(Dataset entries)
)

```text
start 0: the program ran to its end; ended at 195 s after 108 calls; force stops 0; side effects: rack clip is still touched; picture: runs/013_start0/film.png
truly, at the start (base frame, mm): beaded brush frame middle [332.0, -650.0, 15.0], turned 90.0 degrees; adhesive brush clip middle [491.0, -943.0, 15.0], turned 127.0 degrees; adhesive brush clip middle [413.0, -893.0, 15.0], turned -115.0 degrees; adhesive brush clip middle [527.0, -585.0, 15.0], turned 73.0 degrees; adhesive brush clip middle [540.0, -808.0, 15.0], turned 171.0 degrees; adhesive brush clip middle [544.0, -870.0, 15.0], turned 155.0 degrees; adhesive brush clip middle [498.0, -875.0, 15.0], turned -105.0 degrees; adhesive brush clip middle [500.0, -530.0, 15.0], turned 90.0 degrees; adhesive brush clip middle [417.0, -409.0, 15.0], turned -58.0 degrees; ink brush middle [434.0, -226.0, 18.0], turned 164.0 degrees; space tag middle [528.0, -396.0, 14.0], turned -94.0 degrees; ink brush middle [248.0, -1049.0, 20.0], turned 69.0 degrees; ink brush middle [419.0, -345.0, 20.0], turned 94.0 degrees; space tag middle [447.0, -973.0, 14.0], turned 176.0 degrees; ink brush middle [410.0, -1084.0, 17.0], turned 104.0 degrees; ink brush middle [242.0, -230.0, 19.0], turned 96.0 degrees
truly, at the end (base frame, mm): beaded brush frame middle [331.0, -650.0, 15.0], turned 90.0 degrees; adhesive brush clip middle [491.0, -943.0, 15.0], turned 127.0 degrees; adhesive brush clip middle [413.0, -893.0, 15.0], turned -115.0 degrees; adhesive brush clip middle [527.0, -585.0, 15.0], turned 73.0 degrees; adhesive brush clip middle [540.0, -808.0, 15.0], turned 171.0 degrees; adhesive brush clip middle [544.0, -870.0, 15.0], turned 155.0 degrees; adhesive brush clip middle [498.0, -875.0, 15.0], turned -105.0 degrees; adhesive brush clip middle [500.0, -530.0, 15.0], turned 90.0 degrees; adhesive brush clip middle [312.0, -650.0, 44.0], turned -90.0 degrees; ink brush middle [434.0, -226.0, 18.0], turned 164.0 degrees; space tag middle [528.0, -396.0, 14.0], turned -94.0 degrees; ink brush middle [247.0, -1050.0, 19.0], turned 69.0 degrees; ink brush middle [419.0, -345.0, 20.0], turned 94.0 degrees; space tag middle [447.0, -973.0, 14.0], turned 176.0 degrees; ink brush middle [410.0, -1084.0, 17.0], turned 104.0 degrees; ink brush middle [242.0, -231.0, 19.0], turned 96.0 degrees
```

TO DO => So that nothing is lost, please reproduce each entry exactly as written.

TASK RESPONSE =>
)

```text
start 0: the program ran to its end; ended at 195 s after 108 calls; force stops 0; side effects: rack clip is still touched; picture: runs/013_start0/film.png
truly, at the start (base frame, mm): beaded brush frame middle [332.0, -650.0, 15.0], turned 90.0 degrees; adhesive brush clip middle [491.0, -943.0, 15.0], turned 127.0 degrees; adhesive brush clip middle [413.0, -893.0, 15.0], turned -115.0 degrees; adhesive brush clip middle [527.0, -585.0, 15.0], turned 73.0 degrees; adhesive brush clip middle [540.0, -808.0, 15.0], turned 171.0 degrees; adhesive brush clip middle [544.0, -870.0, 15.0], turned 155.0 degrees; adhesive brush clip middle [498.0, -875.0, 15.0], turned -105.0 degrees; adhesive brush clip middle [500.0, -530.0, 15.0], turned 90.0 degrees; adhesive brush clip middle [417.0, -409.0, 15.0], turned -58.0 degrees; ink brush middle [434.0, -226.0, 18.0], turned 164.0 degrees; space tag middle [528.0, -396.0, 14.0], turned -94.0 degrees; ink brush middle [248.0, -1049.0, 20.0], turned 69.0 degrees; ink brush middle [419.0, -345.0, 20.0], turned 94.0 degrees; space tag middle [447.0, -973.0, 14.0], turned 176.0 degrees; ink brush middle [410.0, -1084.0, 17.0], turned 104.0 degrees; ink brush middle [242.0, -230.0, 19.0], turned 96.0 degrees
truly, at the end (base frame, mm): beaded brush frame middle [331.0, -650.0, 15.0], turned 90.0 degrees; adhesive brush clip middle [491.0, -943.0, 15.0], turned 127.0 degrees; adhesive brush clip middle [413.0, -893.0, 15.0], turned -115.0 degrees; adhesive brush clip middle [527.0, -585.0, 15.0], turned 73.0 degrees; adhesive brush clip middle [540.0, -808.0, 15.0], turned 171.0 degrees; adhesive brush clip middle [544.0, -870.0, 15.0], turned 155.0 degrees; adhesive brush clip middle [498.0, -875.0, 15.0], turned -105.0 degrees; adhesive brush clip middle [500.0, -530.0, 15.0], turned 90.0 degrees; adhesive brush clip middle [312.0, -650.0, 44.0], turned -90.0 degrees; ink brush middle [434.0, -226.0, 18.0], turned 164.0 degrees; space tag middle [528.0, -396.0, 14.0], turned -94.0 degrees; ink brush middle [247.0, -1050.0, 19.0], turned 69.0 degrees; ink brush middle [419.0, -345.0, 20.0], turned 94.0 degrees; space tag middle [447.0, -973.0, 14.0], turned 176.0 degrees; ink brush middle [410.0, -1084.0, 17.0], turned 104.0 degrees; ink brush middle [242.0, -231.0, 19.0], turned 96.0 degrees
```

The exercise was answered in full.